If you have the ability to, you should monitor responses from your load balancer, and not from the Chef Server itself. In the case of hardware or other failure, the load balancer will continue to send responses to incoming requests which you can monitor and alert on. As well, if the Chef Server is taking too long to respond to the load balancer and the load balancer has an aggressive timeout, you can sometimes trigger a timeout without a response from the Chef Server, such as a HTTP 408 Request Timeout.
Regardless of where you monitor your application’s health you can use tools such as Logstash, Splunk or the ElasticSearch Filebeat product to parse your application logs and transport them to a database.
You should also collect logs for analysis and searching. The two most popular tools for this today are the ELK (ElasticSearch, Logstash, Kibana) and Splunk products.

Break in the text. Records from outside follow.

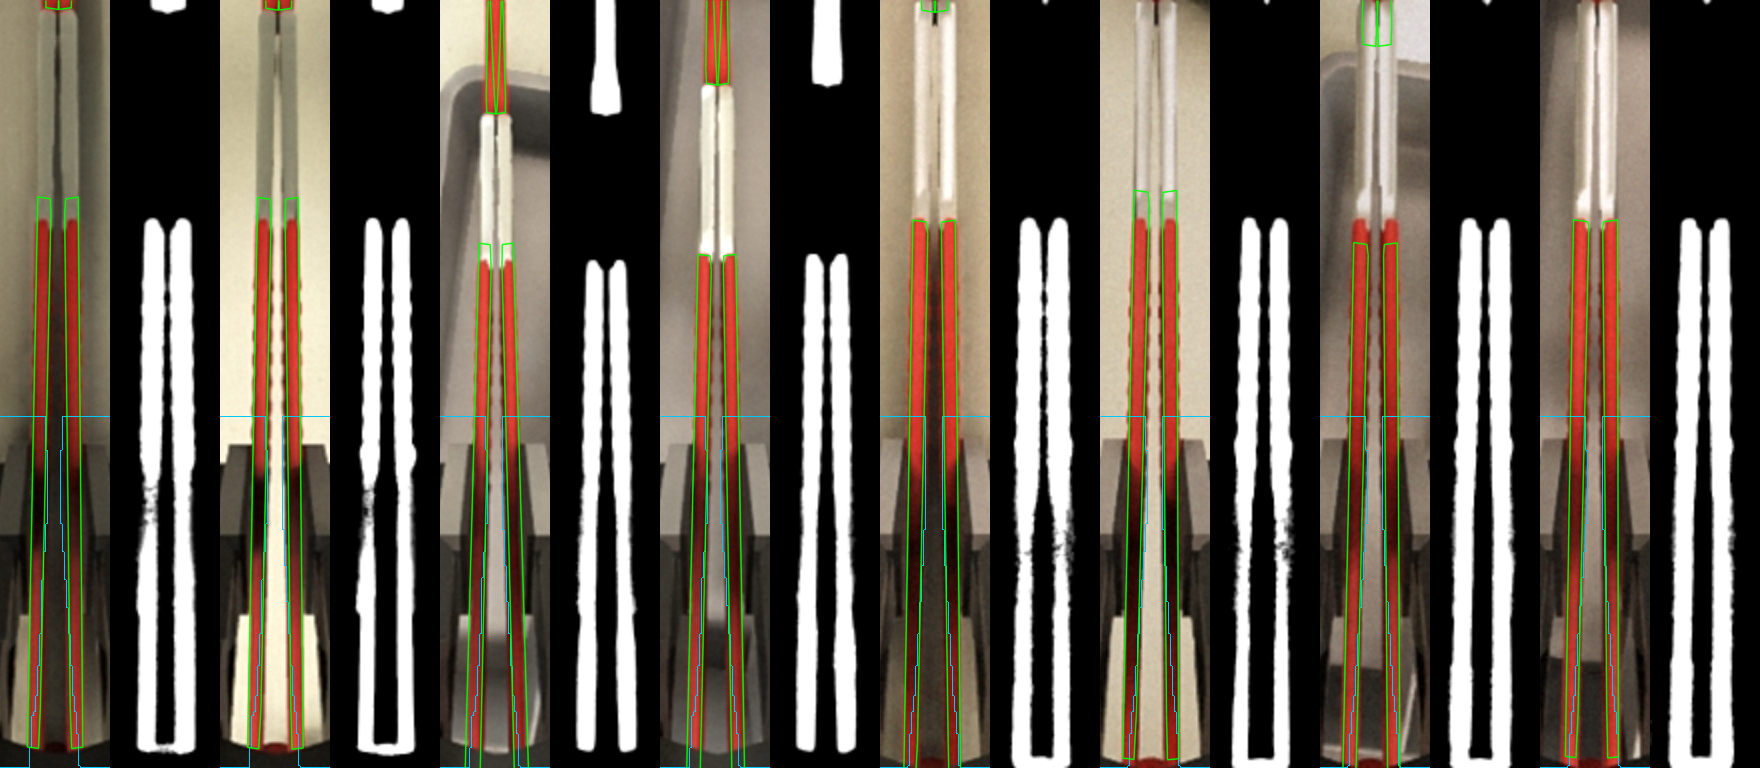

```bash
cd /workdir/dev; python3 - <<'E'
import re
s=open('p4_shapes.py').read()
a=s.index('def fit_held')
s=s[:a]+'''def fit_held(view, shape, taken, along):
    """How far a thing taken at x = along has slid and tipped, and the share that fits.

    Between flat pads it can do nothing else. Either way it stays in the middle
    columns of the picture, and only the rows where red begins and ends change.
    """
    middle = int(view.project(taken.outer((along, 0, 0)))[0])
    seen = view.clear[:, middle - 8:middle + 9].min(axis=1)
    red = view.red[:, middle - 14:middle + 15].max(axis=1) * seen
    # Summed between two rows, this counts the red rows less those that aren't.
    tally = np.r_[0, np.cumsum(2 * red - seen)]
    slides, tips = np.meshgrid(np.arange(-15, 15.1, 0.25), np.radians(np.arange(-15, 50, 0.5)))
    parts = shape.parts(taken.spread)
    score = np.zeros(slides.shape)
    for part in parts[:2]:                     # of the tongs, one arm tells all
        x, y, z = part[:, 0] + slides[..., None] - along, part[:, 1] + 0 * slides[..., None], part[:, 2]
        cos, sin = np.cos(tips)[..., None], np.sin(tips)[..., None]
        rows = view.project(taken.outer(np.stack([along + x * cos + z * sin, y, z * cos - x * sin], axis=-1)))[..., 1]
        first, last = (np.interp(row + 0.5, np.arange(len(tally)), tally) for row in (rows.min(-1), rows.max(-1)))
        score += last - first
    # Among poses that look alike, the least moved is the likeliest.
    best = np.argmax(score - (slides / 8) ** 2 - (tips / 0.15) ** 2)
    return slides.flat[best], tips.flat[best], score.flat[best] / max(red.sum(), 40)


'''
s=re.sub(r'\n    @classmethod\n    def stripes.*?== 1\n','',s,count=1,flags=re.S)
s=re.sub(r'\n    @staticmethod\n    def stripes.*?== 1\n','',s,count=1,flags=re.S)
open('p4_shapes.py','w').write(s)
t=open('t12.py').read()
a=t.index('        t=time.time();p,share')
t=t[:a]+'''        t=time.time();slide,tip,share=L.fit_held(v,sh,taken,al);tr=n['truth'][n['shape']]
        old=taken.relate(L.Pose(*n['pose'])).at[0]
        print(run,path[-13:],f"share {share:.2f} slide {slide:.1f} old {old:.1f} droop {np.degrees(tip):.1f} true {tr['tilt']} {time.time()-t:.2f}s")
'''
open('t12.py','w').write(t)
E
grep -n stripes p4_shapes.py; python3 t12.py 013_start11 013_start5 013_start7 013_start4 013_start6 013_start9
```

You should collect and grok the various logs in /var/log/opscode
There are many graphing solutions available today. Likely the most popular is Grafana. The Influxdb TICK stack also comes with a visualization product. Kibana is a popular graphing front-end for the EL(K) stack.
Regardless of the solution you pick the most important thing is you pick one. It’s important to see historical trends and the leading indicators of issues in your Chef Server, and to be able to correlate that with changes in your infrastructure. This helps you create new alerts to catch issues before they become impacting in the future.
Monitoring & Alerting
You’ll want to use any one of the number of monitoring tools available today. Some of the free ones include Sensu, Zabbix and Nagios. One of the important considerations to make is what works in your environment - e.g., is there a firewall blocking SNMP traffic from your Chef Server infrastructure to your Nagios server? You may not want to plan to use Nagios with SNMP traps.
There are many people that cover monitoring, trending and alerting in blogs that are much more eloquent than we can place in a short knowledge base article - we’d encourage you to seek out and read those if this interests you. We think the most important things to consider when setting alerts are:
- Have two types of alerts
- One that does not wake people up, perhaps only sending an email, chat-bot notification, or kan-ban board item. Examples of these are:
- Far leading indicators that something ‘might’ be wrong
- Supporting systems that can wait until business hours to be fixed
- Anything else that is not SLA based or time sensitive
- One that does wake people up, sending a notification to your NOC or a system such as PagerDuty. Examples of these are:
- System down alerts
- Impending outage indicators that something is imminently wrong
- Anything that is tied to SLA’s or is imminently time sensitive
- Reduce white noise
- Do you have alerts that routinely don’t get actioned by your team? Kill them! If you don’t people will start becoming numb to alerts and lag on actioning them.
- Automate recovery where possible
- We are auto-maters and makers. Is there an issue that is always resolved by running a specific command? Why are you wasting a Human's time running that manually?
With all this said it is a large endeavour that will take time and iterations. With anything in the DevOps landscape, start with a small goal and iterate. If you are a team with only access to the Chef logs and config on a machine, start with what you control in the Application space, then iterate and engage other teams at your company. If you have limited time but full access to your infrastructure, start with where you see the most value, then iterate to other areas.